But the Research Says....
How often do we as coaches revert to “this is what the research states” when defending a point? I know, I know, we all do. Me included. If you’re like me you never stop asking why, until you seek an “answer.” Yes, I understand the answer is temporary as superior explanation is an iterative process, but the point is passionate exploration. I listen, and read well outside the scope of physical performance, but as I’ve aged, the more and more I believe it directly relates. One such podcast I listen too frequently is EconTalk. A fantastic episode in 2018 was that of Dr. John Ioannidis titled Statistical Significance, Economics and Replication. A masterful conversation ensued which led me to one of John’s papers titled: Why Most Published Research Findings are False. Important to note, Dr. Ioannidis was referencing epidemiology and medicine NOT sport science, but what better measuring tool to use as a proxy for gold standard.
Here are a few highlights:
“Simulations show that for most study designs and settings, it is more likely for a research claim to be false than true. Moreover, for many current scientific fields, claimed research findings may often be simply accurate measures of the prevailing bias.”
Ioannidis outlies four corollaries pertaining to the probability that a research finding is true (or false):
Corollary 1: The smaller the study conducted, the less likely it is to be true. This has to do with the power of the study (1- Type II error rate). Moreover, power can be thought of as the probability of capturing an effect when in fact it does exist.
Corollary 2: The smaller the effect, the less likely it is to be true. Power is related to effect size. Effect size is the magnitude of change, or how big the effect is.
Corollary 3: The greater the number of tested relationships, the less likely the research findings are true.
Corollary 4: The greater the flexibly in study design, definitions, and outcomes, the less likely it is to be true.
“The probability that a research claim is true may depend on study power and bias, the number of other studies on the same question, and, importantly, the ratio of true to no relationships among the relationships probed in each scientific field.”
So, how does this relate to sports performance? Many of the studies in the medical literature are randomized controlled, and blinded studies, this typically does not happen in our field. Certainly, there are other challenges facing research in sports performance such as sample size (a sample of 25 professional hockey players is quite large as not many people make a living playing the game), bias design, confounding, and limitations of observational findings.
Perhaps the answer to these problems is pre-registration? This has been something Franco Impellizzeri has spoken about for some time. When you preregister research, researchers specify their plan in advance of the study and submit it to a registry. Preregistration separates hypothesis-generating (exploratory) from hypothesis-testing (confirmatory) research. It also prevents P-Hacking, HARKing, flexibility in study design, and reduces researchers’ degrees of freedom after the fact.
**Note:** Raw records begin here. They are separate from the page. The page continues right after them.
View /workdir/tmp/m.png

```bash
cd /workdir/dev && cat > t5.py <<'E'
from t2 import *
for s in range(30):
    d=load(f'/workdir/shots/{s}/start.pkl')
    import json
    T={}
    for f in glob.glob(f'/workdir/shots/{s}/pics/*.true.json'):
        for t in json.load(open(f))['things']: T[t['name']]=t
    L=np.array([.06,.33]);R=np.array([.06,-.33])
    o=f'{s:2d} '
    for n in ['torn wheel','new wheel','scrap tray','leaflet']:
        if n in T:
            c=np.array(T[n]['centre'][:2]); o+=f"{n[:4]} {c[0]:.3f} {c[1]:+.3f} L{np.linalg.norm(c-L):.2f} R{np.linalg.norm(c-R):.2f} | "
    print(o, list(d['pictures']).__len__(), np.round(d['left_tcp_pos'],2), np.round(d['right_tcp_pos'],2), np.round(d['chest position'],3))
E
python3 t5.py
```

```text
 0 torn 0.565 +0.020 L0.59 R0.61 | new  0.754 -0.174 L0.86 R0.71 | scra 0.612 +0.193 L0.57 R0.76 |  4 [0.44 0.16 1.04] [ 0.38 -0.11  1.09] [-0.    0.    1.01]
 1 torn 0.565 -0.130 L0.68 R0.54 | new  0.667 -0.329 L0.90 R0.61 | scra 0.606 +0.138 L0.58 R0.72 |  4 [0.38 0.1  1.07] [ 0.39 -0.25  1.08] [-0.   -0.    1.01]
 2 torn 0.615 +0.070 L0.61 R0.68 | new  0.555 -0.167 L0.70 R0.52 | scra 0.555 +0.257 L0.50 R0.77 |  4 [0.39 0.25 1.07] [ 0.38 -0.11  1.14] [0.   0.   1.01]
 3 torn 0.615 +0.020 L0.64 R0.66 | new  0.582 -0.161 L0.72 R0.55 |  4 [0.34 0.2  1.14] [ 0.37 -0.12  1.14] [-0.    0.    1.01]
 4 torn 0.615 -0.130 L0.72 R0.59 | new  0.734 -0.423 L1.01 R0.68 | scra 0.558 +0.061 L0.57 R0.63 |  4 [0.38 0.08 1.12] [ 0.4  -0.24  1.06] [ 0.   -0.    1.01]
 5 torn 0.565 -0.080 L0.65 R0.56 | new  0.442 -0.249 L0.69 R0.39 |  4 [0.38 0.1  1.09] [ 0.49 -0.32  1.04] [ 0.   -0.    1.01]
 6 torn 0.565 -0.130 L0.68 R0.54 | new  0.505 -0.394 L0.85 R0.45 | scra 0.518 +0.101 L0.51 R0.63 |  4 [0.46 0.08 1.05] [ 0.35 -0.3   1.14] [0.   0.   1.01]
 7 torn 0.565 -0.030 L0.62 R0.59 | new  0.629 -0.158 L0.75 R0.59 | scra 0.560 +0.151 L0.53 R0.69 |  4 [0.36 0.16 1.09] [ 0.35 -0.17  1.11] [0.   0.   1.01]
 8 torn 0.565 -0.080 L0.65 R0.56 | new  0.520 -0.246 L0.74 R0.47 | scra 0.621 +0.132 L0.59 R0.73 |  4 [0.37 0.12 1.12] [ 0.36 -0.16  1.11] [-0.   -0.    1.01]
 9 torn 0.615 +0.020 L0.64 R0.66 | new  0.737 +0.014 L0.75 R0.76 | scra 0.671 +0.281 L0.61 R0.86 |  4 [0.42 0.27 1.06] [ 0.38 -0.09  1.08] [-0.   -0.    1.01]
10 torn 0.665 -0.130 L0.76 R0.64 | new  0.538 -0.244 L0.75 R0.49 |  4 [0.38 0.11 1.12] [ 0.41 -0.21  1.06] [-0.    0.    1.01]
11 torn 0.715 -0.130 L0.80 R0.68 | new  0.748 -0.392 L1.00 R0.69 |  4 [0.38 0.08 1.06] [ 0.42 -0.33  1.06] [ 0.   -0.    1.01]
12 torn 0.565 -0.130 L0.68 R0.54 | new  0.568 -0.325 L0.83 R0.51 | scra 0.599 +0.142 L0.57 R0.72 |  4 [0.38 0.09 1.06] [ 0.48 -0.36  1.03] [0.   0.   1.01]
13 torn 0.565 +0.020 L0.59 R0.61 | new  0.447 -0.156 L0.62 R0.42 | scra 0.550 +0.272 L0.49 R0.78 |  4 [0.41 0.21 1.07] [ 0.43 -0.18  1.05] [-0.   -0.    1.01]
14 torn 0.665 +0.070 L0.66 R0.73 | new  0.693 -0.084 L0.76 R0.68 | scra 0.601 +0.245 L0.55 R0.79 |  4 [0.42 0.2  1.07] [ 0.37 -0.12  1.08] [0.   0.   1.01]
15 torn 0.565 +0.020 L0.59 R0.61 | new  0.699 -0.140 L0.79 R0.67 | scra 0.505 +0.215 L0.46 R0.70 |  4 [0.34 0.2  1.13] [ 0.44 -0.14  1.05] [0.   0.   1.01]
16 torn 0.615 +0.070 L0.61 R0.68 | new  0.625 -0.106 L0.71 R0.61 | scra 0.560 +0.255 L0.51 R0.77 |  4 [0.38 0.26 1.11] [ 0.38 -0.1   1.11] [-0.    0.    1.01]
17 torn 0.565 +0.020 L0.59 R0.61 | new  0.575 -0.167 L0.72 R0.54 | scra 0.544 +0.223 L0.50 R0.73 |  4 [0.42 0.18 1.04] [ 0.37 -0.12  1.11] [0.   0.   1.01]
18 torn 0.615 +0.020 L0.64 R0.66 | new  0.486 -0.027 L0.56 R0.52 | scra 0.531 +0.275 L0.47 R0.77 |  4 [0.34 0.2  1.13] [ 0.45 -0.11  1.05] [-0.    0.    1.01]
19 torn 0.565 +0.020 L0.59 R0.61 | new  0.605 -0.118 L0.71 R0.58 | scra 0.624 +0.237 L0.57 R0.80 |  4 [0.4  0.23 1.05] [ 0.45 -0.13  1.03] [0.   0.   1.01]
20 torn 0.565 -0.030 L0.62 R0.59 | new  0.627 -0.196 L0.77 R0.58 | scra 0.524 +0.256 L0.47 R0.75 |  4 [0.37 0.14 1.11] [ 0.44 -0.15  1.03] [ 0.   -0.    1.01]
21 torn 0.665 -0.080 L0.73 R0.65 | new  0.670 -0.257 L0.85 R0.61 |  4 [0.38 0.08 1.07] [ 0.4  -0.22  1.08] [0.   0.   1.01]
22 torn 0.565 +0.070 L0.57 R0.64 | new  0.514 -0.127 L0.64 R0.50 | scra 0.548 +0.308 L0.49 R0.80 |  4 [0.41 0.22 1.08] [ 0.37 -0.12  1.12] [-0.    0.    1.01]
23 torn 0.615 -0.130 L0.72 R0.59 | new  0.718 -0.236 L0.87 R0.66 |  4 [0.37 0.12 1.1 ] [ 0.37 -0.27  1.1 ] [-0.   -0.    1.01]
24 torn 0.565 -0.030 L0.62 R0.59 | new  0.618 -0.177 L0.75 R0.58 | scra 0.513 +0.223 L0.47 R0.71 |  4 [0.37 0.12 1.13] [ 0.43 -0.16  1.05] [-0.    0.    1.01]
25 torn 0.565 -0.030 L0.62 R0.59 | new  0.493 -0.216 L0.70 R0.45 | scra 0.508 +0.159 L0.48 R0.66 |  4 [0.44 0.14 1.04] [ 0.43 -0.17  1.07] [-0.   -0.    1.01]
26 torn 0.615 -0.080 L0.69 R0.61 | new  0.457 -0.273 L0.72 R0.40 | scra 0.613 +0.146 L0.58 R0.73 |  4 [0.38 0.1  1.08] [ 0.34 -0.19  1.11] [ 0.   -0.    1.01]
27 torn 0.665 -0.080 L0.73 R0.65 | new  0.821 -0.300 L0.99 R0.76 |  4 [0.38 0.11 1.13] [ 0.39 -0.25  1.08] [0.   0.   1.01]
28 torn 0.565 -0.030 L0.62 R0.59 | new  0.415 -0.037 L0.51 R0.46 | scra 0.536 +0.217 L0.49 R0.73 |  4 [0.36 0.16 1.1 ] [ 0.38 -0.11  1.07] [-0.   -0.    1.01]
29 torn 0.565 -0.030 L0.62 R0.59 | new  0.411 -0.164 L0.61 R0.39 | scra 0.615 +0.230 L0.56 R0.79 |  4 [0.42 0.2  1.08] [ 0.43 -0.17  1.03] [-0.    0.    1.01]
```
In addition, replication papers attempting to answer the same question using the same methods are also extremely important. The problem is, most of these papers will not be published because journals aren’t overly interested.
Our field is extremely noisy as we study complex beings. The cumulative approximation of explanatory knowledge will continue to move the needle forward. What the research says is important...we just need to do our best to find the right kind.